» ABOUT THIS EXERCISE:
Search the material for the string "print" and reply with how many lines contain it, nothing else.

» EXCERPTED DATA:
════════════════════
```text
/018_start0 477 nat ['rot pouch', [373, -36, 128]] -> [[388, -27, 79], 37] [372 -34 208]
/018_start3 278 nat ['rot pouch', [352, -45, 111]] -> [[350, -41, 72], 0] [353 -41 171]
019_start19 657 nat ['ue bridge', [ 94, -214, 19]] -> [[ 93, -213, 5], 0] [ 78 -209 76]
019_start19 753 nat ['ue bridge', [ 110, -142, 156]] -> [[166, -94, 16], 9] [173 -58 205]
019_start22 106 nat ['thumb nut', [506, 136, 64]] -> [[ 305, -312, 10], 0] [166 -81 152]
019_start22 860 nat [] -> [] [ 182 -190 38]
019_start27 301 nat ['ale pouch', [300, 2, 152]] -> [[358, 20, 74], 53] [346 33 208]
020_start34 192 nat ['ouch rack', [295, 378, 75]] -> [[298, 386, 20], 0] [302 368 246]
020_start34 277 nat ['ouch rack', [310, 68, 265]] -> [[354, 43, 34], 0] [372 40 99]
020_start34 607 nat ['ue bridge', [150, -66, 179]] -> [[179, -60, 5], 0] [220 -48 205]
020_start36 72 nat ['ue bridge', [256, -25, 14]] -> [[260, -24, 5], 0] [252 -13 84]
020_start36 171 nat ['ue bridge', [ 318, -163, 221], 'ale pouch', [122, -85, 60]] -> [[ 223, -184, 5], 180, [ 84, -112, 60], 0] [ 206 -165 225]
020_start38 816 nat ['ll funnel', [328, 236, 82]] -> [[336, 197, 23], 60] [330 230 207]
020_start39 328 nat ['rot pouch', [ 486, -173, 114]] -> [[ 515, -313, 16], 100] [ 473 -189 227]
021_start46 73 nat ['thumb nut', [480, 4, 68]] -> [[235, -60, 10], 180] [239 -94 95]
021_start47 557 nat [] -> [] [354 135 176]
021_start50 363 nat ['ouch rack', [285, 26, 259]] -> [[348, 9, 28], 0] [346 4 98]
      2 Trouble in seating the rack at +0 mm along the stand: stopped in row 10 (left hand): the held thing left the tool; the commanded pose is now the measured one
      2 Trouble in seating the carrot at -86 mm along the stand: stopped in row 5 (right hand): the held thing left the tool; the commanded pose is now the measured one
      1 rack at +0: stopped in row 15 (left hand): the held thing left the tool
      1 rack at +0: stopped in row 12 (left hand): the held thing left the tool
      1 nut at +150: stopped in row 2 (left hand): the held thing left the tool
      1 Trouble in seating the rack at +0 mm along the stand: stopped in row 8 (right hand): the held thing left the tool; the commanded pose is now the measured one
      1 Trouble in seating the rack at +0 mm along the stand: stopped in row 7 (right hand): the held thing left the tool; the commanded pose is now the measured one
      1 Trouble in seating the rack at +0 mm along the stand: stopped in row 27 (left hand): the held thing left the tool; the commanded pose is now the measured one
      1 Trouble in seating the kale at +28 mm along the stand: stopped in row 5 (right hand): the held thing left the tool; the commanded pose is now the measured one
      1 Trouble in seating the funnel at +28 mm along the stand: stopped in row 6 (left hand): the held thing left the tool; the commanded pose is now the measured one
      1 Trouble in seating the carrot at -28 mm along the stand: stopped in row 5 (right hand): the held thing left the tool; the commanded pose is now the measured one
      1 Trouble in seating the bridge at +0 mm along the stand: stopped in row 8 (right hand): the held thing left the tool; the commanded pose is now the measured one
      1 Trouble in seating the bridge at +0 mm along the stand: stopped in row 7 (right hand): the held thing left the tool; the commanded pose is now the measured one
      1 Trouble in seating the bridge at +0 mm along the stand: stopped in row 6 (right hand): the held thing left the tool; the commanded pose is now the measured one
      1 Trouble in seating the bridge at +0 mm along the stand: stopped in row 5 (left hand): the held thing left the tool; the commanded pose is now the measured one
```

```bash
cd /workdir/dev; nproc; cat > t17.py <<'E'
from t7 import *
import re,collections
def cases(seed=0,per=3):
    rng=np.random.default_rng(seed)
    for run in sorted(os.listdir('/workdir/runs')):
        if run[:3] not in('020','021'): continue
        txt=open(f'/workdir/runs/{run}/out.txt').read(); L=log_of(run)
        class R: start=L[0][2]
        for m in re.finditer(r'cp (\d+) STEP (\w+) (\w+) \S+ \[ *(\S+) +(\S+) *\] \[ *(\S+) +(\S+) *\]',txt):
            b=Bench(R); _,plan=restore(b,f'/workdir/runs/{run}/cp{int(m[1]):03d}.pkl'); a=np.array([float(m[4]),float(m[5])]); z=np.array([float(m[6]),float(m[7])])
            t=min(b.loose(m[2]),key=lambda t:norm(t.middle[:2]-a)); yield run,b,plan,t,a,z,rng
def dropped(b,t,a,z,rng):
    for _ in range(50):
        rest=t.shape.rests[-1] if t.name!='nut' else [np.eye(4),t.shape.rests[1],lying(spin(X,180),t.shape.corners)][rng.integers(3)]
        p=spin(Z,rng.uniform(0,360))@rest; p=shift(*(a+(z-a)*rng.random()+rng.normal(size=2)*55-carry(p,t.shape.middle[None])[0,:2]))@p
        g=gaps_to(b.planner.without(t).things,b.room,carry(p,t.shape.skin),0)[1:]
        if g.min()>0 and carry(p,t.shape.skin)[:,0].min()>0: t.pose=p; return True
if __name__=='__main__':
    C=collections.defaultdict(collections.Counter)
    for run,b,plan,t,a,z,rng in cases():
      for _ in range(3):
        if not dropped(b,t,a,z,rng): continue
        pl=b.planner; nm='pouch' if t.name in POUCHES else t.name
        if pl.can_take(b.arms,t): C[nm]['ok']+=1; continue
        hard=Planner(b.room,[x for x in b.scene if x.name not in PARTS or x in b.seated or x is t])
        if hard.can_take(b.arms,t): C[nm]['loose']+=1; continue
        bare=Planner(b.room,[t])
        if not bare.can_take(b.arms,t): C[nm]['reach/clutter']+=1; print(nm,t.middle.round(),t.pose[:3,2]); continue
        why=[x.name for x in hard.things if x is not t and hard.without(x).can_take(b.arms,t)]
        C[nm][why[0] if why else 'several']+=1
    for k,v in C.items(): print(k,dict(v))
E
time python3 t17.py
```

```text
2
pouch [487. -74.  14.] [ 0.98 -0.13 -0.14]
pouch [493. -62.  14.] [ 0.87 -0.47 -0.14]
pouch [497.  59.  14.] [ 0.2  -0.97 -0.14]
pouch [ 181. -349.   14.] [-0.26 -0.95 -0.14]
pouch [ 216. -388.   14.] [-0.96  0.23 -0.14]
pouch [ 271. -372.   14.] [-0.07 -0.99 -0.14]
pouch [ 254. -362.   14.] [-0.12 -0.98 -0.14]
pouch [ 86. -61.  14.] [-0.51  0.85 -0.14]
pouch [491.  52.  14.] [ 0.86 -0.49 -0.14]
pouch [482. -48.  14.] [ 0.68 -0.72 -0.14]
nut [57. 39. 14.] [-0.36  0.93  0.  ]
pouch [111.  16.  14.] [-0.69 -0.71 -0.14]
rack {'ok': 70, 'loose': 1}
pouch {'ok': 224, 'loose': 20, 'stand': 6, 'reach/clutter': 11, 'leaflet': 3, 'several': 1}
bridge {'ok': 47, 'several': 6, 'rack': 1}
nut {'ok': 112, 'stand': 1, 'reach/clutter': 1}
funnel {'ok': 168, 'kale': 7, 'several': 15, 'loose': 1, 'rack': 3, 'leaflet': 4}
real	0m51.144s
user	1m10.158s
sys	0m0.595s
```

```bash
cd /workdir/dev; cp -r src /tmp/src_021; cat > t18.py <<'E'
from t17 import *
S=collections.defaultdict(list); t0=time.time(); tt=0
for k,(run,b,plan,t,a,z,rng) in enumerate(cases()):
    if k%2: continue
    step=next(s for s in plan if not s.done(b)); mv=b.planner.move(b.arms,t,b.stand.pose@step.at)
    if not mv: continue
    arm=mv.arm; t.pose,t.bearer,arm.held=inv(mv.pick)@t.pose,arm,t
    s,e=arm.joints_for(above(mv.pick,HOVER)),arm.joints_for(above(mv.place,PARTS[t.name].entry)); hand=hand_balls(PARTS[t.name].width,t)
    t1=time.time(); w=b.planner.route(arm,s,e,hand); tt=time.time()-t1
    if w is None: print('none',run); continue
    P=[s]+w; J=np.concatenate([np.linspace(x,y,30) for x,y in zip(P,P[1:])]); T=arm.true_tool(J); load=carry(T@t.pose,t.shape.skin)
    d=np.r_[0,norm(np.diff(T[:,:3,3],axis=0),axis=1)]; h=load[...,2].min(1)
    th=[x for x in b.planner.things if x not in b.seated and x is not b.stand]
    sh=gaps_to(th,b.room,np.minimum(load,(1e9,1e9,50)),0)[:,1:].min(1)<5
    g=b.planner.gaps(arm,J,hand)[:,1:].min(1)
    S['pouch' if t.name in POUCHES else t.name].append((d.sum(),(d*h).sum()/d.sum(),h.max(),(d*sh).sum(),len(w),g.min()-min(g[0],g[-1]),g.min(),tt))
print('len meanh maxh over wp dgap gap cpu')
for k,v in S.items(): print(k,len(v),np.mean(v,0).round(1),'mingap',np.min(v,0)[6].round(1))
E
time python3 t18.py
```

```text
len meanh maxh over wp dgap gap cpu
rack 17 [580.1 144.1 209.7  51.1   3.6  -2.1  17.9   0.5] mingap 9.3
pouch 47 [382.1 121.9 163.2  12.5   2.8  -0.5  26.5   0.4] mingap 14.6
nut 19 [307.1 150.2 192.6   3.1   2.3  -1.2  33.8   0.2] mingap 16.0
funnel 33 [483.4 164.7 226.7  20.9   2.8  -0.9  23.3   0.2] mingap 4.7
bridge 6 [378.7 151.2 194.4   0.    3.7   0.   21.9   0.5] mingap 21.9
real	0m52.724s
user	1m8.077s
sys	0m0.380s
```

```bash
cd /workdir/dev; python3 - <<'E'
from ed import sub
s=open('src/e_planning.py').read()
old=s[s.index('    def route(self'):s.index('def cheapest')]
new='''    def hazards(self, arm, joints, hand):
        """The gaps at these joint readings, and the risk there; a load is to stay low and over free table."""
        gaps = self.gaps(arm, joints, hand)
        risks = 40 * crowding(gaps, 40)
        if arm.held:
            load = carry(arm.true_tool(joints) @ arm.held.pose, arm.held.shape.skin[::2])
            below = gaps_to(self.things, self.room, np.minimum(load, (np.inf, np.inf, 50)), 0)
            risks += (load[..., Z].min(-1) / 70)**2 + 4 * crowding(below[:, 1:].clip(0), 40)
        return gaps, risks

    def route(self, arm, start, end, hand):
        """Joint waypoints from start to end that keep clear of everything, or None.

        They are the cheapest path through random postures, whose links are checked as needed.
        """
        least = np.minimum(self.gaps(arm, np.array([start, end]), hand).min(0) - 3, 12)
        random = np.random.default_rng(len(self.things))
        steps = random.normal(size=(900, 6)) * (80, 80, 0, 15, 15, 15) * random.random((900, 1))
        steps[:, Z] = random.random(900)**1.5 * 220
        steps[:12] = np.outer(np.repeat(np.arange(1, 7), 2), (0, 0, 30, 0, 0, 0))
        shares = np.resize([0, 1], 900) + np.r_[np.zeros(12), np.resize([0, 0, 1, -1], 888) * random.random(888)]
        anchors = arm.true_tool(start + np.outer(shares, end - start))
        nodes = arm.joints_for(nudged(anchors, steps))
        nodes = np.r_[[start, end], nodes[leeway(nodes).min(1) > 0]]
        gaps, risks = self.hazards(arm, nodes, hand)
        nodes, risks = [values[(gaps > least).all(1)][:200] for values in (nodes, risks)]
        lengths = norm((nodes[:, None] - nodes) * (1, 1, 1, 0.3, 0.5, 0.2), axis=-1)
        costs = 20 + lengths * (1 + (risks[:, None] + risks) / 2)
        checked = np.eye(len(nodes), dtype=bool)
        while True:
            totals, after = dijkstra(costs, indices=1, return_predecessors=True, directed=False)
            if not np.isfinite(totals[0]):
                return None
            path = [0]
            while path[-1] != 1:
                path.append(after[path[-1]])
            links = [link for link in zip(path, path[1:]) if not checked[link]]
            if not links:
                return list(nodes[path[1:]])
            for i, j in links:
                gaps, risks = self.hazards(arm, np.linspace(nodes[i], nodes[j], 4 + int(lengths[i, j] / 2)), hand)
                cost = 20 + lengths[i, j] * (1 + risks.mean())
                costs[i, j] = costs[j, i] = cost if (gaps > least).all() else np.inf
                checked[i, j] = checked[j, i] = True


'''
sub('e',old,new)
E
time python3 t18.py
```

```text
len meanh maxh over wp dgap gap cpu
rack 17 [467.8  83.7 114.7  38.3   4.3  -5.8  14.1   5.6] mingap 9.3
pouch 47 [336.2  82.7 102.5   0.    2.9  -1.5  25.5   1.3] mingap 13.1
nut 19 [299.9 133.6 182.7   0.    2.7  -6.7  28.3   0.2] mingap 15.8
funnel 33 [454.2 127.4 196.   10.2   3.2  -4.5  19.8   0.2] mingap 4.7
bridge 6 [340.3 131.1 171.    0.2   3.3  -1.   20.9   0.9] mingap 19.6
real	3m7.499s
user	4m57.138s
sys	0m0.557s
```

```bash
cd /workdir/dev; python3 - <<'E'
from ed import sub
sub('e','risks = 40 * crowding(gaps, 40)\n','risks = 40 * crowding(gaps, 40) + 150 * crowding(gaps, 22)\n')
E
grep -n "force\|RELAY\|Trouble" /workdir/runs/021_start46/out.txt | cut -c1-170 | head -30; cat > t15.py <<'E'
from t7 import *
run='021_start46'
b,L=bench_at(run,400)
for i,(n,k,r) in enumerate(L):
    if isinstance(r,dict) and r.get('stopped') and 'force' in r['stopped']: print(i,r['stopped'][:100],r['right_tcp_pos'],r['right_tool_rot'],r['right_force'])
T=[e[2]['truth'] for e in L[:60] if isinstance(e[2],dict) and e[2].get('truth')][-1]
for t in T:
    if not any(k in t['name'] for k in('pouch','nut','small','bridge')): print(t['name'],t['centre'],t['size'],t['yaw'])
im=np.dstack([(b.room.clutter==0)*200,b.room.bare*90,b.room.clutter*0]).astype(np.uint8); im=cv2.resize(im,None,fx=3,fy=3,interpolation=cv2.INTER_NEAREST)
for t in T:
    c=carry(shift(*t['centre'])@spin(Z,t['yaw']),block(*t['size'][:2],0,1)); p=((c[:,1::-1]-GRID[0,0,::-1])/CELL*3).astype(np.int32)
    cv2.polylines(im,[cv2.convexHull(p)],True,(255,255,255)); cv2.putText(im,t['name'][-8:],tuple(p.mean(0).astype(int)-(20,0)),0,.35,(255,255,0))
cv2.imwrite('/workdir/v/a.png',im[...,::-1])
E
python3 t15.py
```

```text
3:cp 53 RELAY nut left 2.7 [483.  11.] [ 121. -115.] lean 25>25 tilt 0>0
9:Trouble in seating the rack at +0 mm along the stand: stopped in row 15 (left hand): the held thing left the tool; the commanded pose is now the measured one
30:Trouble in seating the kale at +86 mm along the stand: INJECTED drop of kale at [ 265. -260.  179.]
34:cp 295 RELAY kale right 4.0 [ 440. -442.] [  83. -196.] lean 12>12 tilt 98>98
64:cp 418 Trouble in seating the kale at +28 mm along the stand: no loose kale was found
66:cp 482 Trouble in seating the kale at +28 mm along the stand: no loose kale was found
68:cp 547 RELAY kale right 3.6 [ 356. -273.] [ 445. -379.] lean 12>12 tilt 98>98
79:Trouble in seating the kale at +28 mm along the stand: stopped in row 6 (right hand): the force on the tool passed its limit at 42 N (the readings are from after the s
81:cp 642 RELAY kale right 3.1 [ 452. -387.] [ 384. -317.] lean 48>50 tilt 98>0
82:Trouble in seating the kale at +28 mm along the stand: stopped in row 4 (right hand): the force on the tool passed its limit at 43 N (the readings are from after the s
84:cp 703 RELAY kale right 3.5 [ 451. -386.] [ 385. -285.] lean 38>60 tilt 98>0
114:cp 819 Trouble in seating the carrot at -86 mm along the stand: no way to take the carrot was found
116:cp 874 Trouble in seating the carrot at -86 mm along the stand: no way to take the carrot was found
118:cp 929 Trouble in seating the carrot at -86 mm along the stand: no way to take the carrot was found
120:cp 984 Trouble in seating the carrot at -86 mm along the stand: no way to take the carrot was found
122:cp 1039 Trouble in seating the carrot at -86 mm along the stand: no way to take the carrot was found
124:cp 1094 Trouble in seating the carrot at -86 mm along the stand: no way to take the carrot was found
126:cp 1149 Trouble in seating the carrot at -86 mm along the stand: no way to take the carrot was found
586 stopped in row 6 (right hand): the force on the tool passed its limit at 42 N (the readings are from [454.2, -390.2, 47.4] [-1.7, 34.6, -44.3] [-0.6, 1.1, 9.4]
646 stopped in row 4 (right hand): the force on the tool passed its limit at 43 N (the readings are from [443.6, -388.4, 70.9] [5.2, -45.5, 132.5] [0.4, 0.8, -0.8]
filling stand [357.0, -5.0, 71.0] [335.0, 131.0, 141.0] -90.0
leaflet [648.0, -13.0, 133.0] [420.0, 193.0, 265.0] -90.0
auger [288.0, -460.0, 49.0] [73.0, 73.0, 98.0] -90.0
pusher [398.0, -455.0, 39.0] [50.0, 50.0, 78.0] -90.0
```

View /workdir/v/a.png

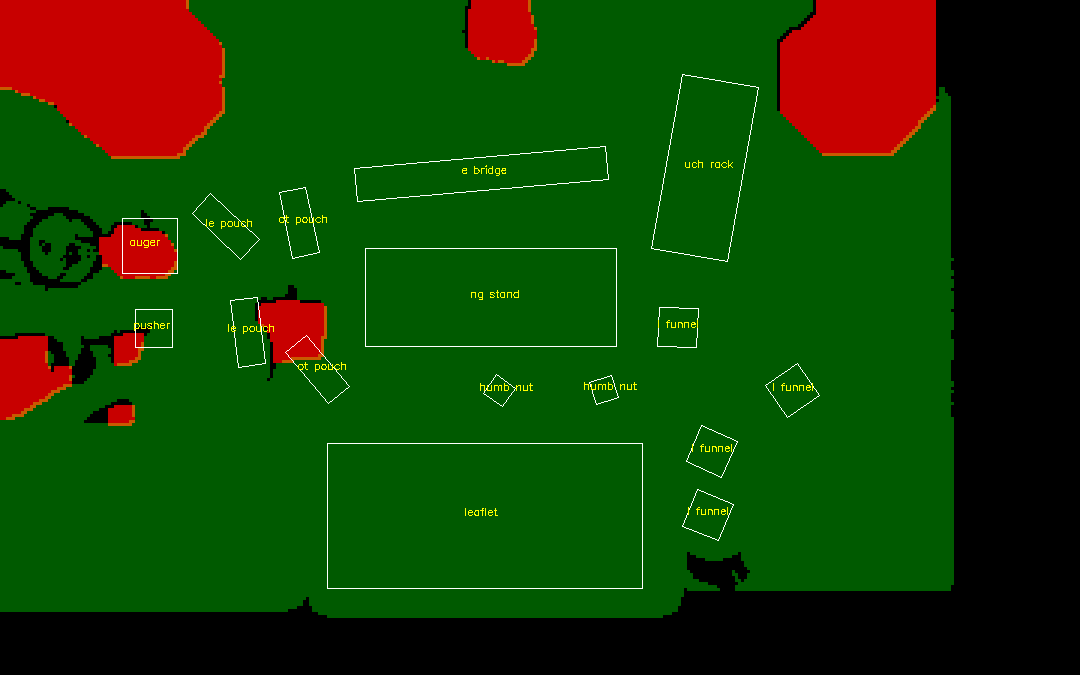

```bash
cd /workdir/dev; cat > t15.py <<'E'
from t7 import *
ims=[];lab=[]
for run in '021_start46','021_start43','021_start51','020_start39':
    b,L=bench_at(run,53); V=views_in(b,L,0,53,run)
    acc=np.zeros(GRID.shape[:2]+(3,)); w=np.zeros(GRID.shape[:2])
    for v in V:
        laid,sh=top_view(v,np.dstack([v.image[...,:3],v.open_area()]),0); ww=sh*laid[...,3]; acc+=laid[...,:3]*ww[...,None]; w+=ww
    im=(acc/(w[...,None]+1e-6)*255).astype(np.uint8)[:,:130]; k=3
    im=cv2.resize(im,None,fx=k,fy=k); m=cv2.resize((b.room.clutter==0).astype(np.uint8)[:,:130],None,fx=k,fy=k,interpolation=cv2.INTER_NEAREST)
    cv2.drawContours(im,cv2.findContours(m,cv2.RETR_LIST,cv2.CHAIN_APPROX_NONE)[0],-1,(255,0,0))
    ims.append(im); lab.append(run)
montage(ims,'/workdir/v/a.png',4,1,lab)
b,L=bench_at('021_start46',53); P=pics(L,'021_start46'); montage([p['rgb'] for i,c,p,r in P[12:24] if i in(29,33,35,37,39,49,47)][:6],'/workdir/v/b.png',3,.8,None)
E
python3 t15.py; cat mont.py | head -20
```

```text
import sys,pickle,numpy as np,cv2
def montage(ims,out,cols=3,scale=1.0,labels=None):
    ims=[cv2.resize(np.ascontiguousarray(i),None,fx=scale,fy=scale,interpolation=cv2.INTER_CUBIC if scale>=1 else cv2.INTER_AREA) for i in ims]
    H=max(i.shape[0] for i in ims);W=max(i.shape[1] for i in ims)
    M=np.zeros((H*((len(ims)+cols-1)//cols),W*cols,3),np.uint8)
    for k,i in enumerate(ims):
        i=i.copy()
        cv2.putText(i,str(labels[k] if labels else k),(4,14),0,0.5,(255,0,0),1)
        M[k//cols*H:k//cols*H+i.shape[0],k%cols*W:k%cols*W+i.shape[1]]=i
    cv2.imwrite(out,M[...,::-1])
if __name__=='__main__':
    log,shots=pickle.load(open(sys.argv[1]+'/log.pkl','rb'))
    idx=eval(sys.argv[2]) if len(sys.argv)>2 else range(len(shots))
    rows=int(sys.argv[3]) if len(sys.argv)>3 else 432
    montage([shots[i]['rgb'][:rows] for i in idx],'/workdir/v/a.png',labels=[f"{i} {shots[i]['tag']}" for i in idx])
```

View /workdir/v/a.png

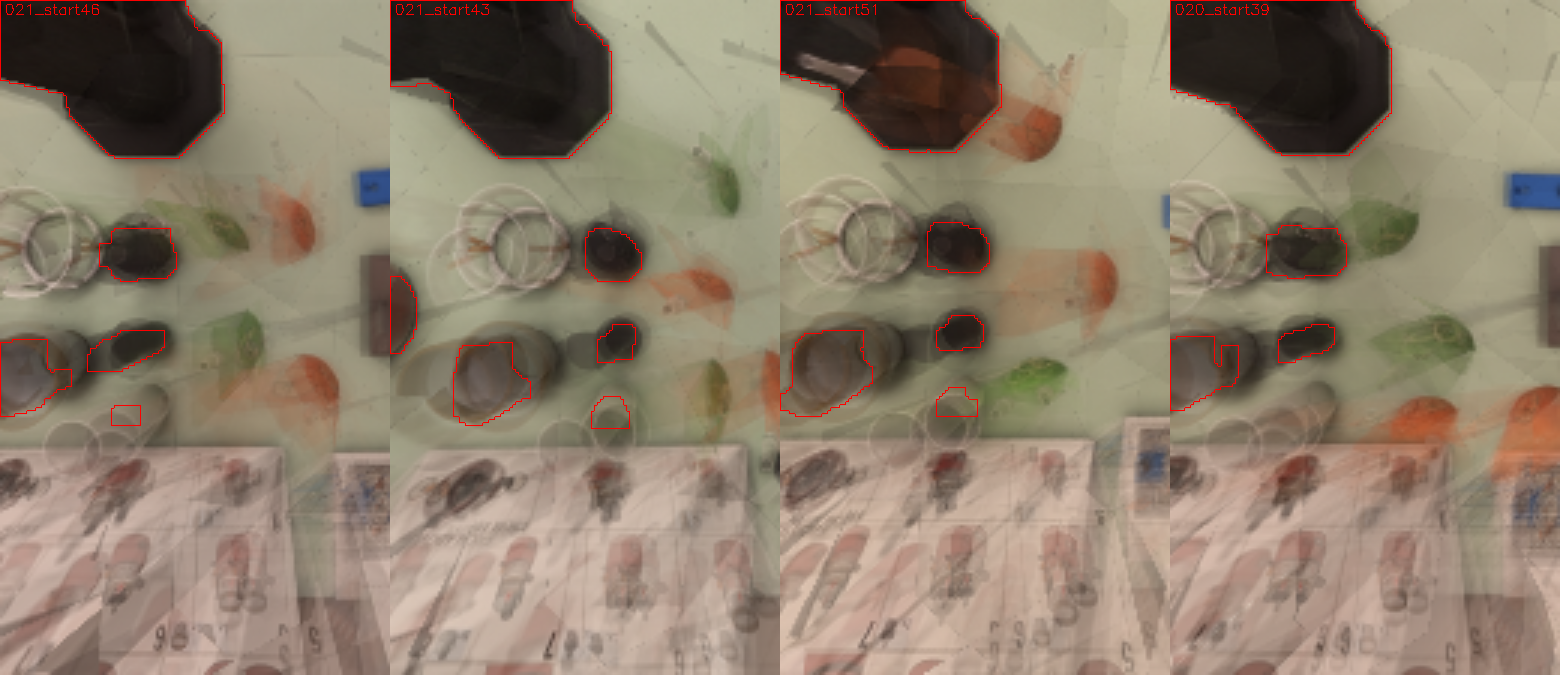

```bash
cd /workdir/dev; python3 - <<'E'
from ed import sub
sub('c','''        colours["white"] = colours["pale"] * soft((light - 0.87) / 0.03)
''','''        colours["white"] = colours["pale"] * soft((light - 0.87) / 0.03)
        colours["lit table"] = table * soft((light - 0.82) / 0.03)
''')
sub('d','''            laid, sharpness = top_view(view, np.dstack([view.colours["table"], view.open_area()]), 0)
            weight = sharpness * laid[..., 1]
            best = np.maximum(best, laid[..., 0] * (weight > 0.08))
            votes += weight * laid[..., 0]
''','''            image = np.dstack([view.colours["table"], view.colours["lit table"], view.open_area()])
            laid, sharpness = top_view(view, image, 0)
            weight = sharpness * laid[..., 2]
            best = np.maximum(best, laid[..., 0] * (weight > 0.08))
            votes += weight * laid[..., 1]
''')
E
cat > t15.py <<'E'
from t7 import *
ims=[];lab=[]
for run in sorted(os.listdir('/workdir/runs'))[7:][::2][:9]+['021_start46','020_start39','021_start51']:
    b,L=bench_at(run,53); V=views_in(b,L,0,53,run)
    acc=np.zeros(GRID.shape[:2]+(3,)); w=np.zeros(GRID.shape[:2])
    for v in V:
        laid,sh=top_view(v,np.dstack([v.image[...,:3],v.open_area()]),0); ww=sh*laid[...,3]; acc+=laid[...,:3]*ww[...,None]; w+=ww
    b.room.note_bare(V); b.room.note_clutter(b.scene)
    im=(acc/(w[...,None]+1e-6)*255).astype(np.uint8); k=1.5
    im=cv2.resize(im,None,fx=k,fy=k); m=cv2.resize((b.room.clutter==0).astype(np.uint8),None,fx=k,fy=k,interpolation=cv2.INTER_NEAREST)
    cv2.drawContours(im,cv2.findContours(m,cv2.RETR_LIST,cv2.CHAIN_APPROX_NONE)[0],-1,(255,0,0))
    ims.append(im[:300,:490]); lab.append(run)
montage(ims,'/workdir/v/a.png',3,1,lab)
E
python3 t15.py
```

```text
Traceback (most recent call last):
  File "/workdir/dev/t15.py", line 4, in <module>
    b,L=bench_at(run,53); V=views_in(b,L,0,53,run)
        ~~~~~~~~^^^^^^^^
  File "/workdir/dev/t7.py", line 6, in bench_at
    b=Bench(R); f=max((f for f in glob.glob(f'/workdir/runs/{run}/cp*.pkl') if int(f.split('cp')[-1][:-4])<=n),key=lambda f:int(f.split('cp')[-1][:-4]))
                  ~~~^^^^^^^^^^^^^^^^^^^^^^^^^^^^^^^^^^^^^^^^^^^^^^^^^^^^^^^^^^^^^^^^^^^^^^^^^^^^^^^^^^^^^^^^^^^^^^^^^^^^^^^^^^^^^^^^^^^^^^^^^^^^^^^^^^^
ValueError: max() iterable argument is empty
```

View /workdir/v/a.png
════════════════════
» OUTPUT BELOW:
7